A common use-case for lambda expressions is to have a method pass each element of a Collection to a lambda expression (just like the filter example last chapter). Java 8 provides a new method on List called forEach that accepts a lambda expression and implicitly passes each element in the List to it: the lambda expression it accepts must conform to the Consumer functional interface defined in the java.util.function package. This defines the following method:
void accept(T t)
The following shows a basic example:
package lambda;
import java.util.Arrays;
import java.util.List;
import java.util.function.Consumer;
public class Main {
public static void main(String[] args) {
Consumer c = (Object o) -> { System.out.println(">>>" + o); };
List l = Arrays.asList("Hello", "World", "Print", "My", "List");
l.forEach(c);
}
}
This will produce the following output:
>>>Hello
>>>World
>>>My
>>>List
This approach is referred to as implicit rather than explicit iteration. Methods such as forEach remove the need for the programmer to describe the iteration process to the compiler – they implicitly perform it. This may sound like a minor convenience, but it will turn out to have powerful implications later in the book.
You can of course combine the declaration and use of the lambda expression into a single step:
l.forEach((Object o) -> { System.out.println(">>>" + o); });
In this case you don’t even need to import the Consumer interface – the compiler knows to check that the lambda expression conforms to the Consumer interface, because that is the interface accepted by the forEach method.
You can even take this one step further by removing the type definition from the lambda expression’s parameter, and remove the {} brackets from the lambda expression’s code block:
l.forEach(str -> System.out.println(">>>" + str));
Because I used generics to declare that the List contains elements of type String, the compiler knows that every element in the array is a String. This also means that the compiler can safely assume that every element passed to the lambda expression will be a String.
This in turn allows you to omit the type of the str parameter, and simply use the following expression:
str -> System.out.println(">>>" + str)
It should now be obvious that the filtering example from the previous chapter can be implemented with lambda expressions.
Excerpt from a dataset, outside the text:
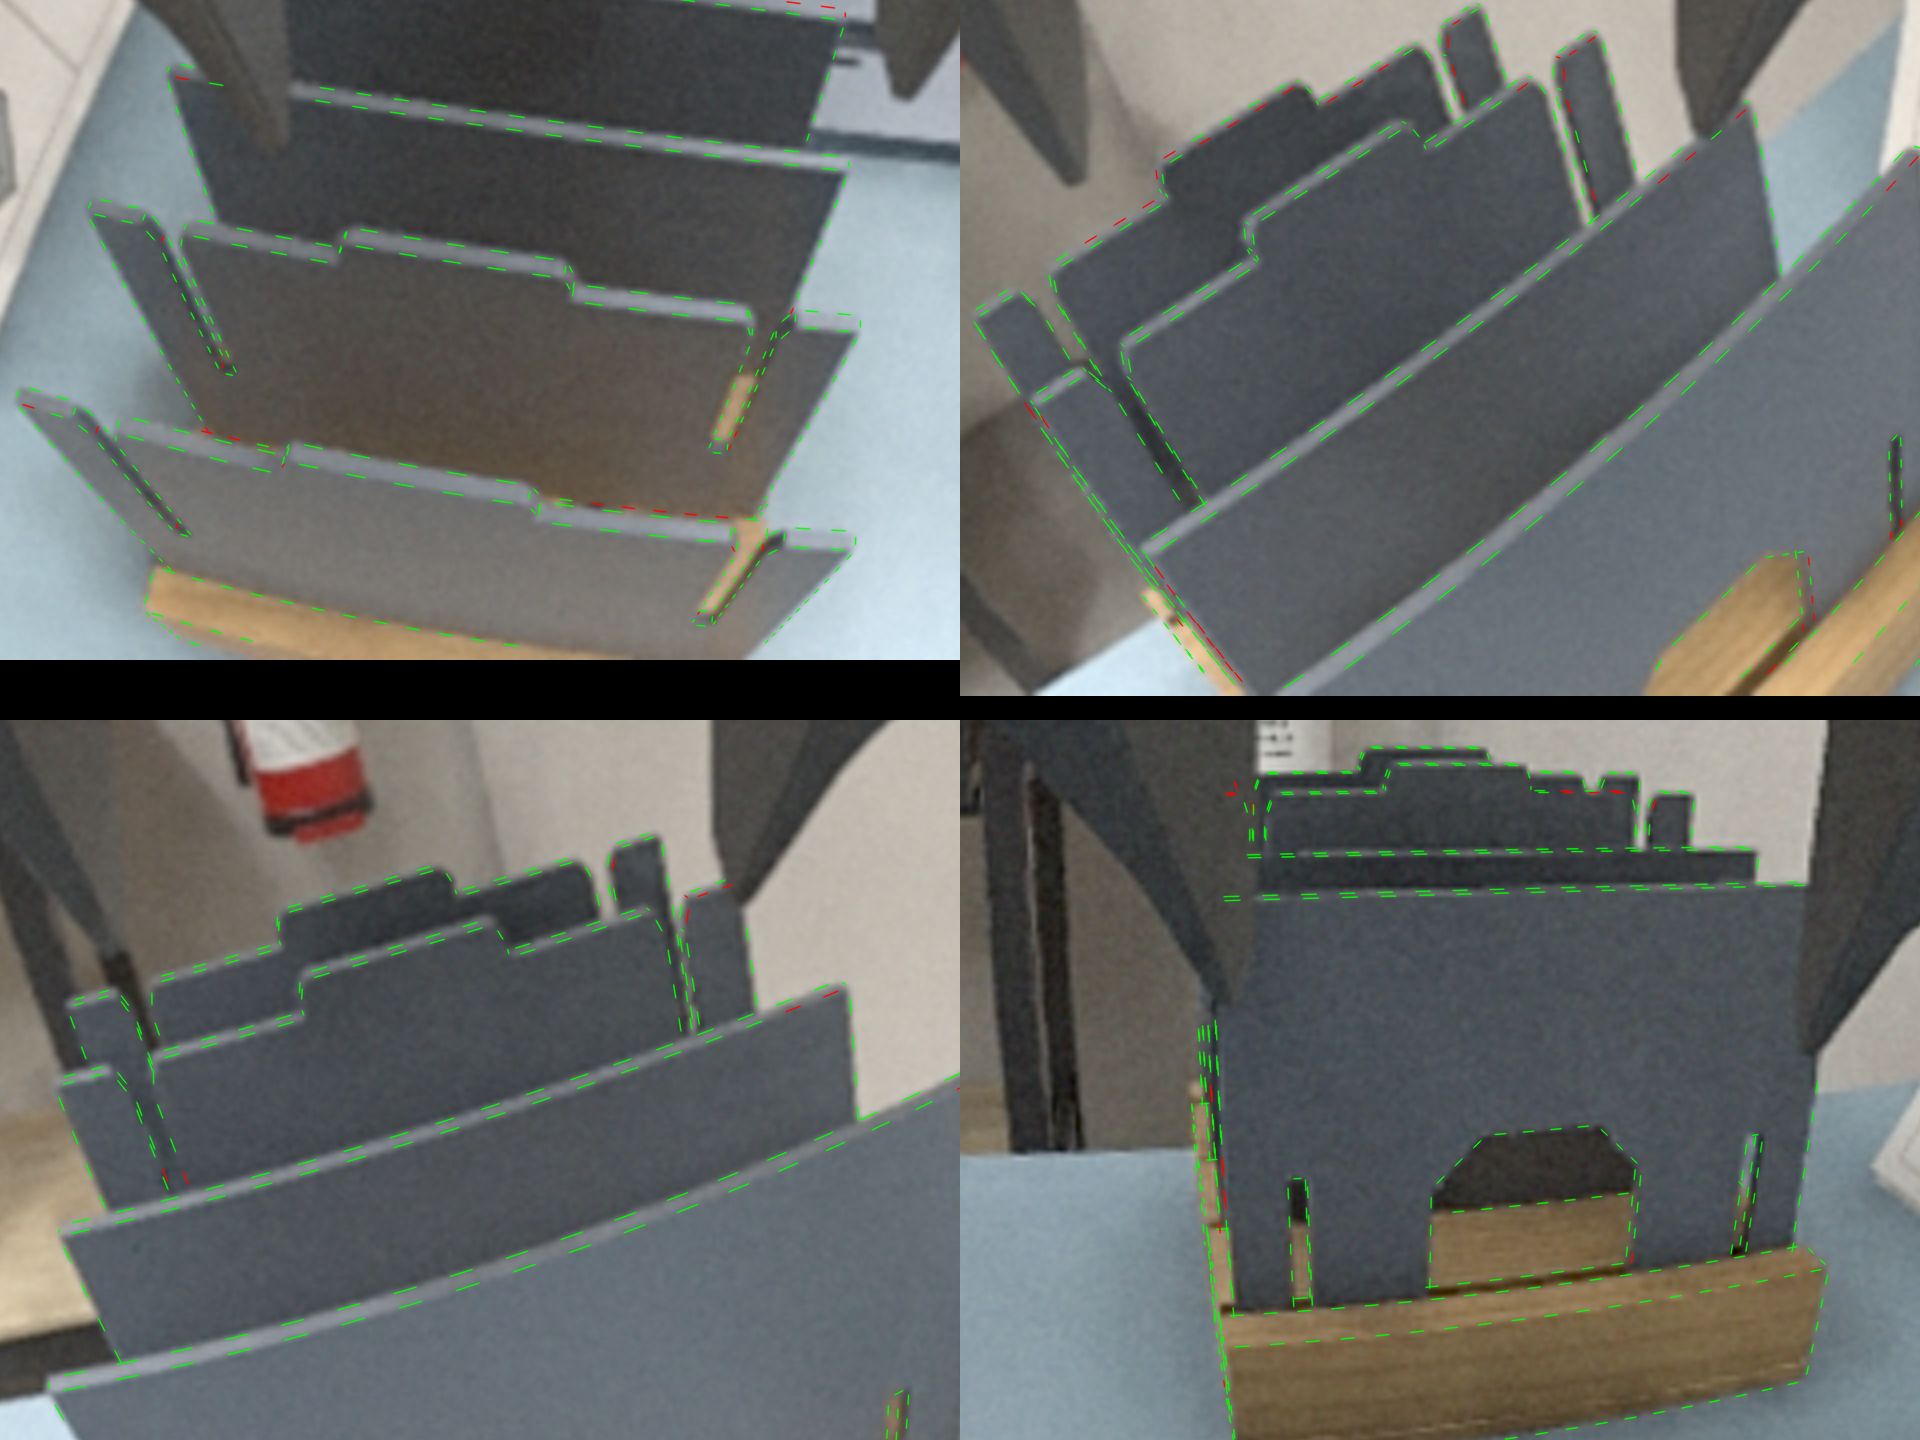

Java 8 refers to a filter as a predicate and provides a functional interface called Predicate. This defines the following method:
boolean test(T t)
The fundamental aspect of a predicate is that it accepts an element and returns true or false. The List interface also supports a new method called removeIf. This method passes every element in the List to the predicate, and removes it if the predicate evaluates to true:
package lambda;
import java.util.Arrays;
import java.util.LinkedList;
import java.util.List;
public class Main2 {
public static void main(String[] args) {
List<Integer> l = new LinkedList
(Arrays.asList(4,5,88,76,55,23,7,20,45));
l.removeIf(i -> i%2 == 0);
System.out.println(l);
}
}
The expression i -> i%2 == 0 conforms to the Predicate interface because it accepts a single parameter and returns a Boolean result – as mentioned earlier, lambda expressions implicitly return a type if they consist of a single statement without {} brackets.
This could alternatively have been written as a code block:
l.removeIf(i -> {return i%2 == 0;});
I far prefer the first form for readability, and this is the form that is most commonly used.
I should probably mention at this point that the removeIf method is a very poor example of functional programming due to the fact that it mutates (or changes) the original list. Functional programming emphasizes immutability, and therefore the preferred approach would be to create a new list of odd numbers and leave the original list untouched. As you will see in the next chapter, it is possible to achieve this relatively simply with Java 8 using the Streams API.
In case you were wondering, the fact that this method mutates the List meant I could not simply use:
Arrays.asList(4,5,88,76,55,23,7,20,45)
The List created by asList is a fixed-length List mapped to the array specified, and therefore it is not possible to remove elements.